US Temporary Suspension of Sanctions on Russian Oil Expires, Impacting UK and EU Markets

The US has ended its short-term easing of sanctions on Russian oil deliveries, influencing energy supplies and market dynamics in Britain and the EU.

By Editorial Team — May 17, 2026 · 1 min read
Photo: Deutsche Welle

The United States' temporary waiver on certain sanctions targeting Russian oil has expired without renewal, signaling renewed challenges for European energy markets and impacting sterling and London trading floors.

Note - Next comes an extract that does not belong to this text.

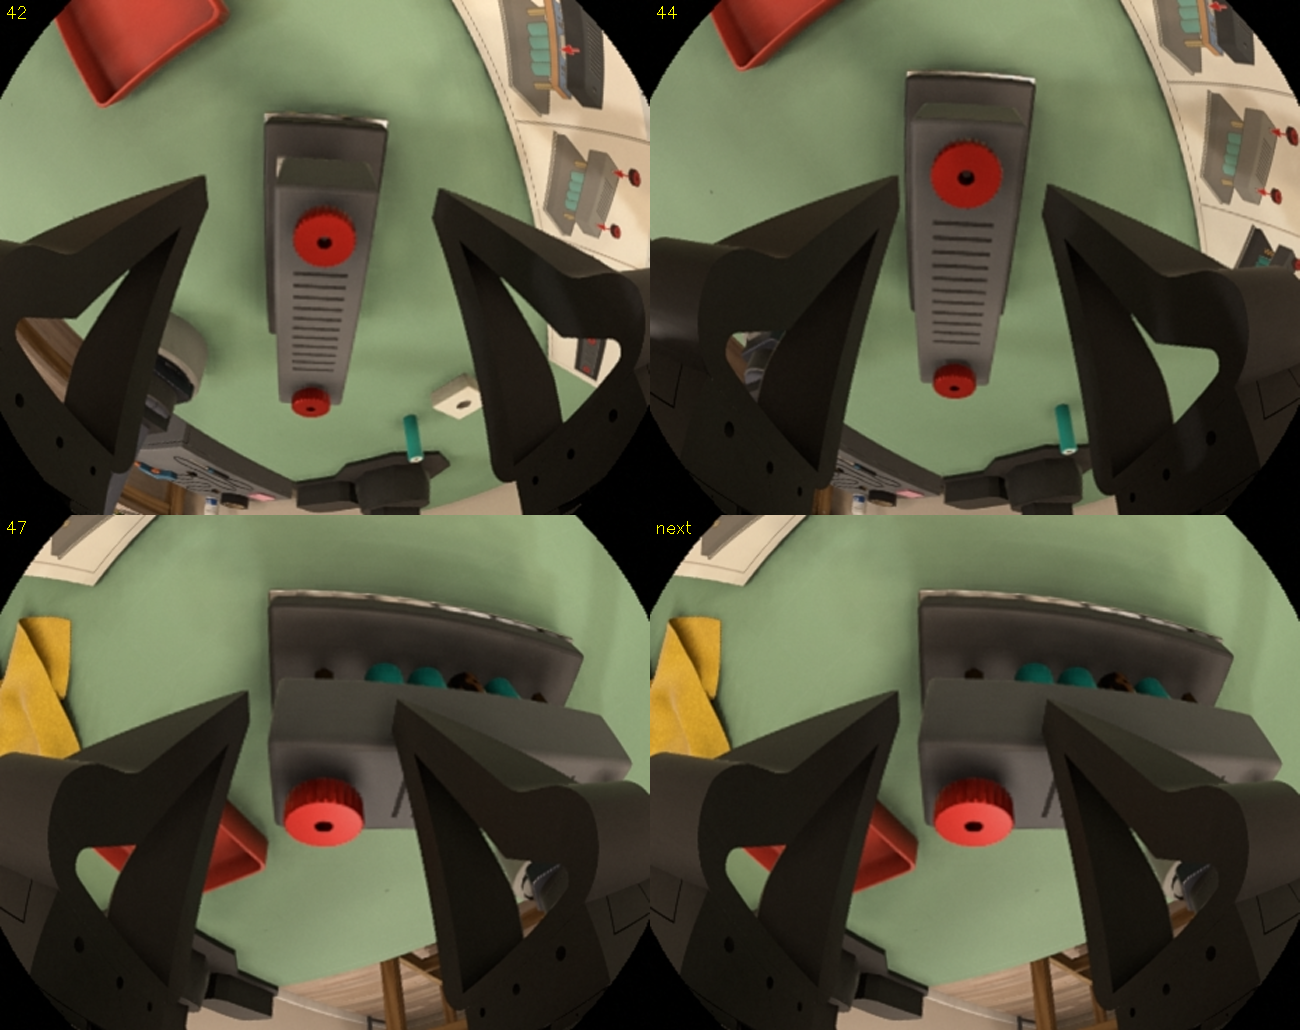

The US Treasury Department had granted a brief exemption allowing the purchase and transport of Russian oil shipments already at sea, a measure that lasted until May 16. No official announcement indicated an extension of this suspension, confirming that the sanctions have reverted to their original, stricter form.

Implications for UK and European Energy Markets

Initially introduced on March 13 amid rising global energy prices triggered by geopolitical tensions, the US easing was a targeted, short-term intervention. It allowed buyers to legally acquire Russian oil onboard tankers, temporarily cushioning supply shortages. However, this measure was intended as a limited response; the then US Treasury official Scott Bessent emphasized it was a "narrowly focused and short-term" policy, with no plan for prolonged relaxation.

As these sanctions re-tighten, the UK and wider European markets face renewed supply uncertainties. Russia's oil revenues surged during the waiver period, reportedly increasing by nearly $19 billion in March, nearly doubling February's income, according to the International Energy Agency. The halt of the waiver may tighten supply chains, potentially sustaining elevated energy prices that affect consumer costs and industrial production across Europe.

"The expiration of the US sanctions waiver is a critical moment for London markets and British consumers, as energy prices remain sensitive to geopolitical shifts," said an energy market analyst.

For sterling, the renewed sanction regime could mean increased volatility as traders price in the implications for UK energy imports and inflationary pressures. London's financial sector, with its significant commodity trading operations, is closely monitoring the evolving landscape, balancing risks related to Russian oil flows and European energy security.

Overall, this development underscores the interconnectedness of US foreign policy and European energy stability, highlighting the importance for British and EU stakeholders to adapt strategically to ongoing geopolitical and market fluctuations.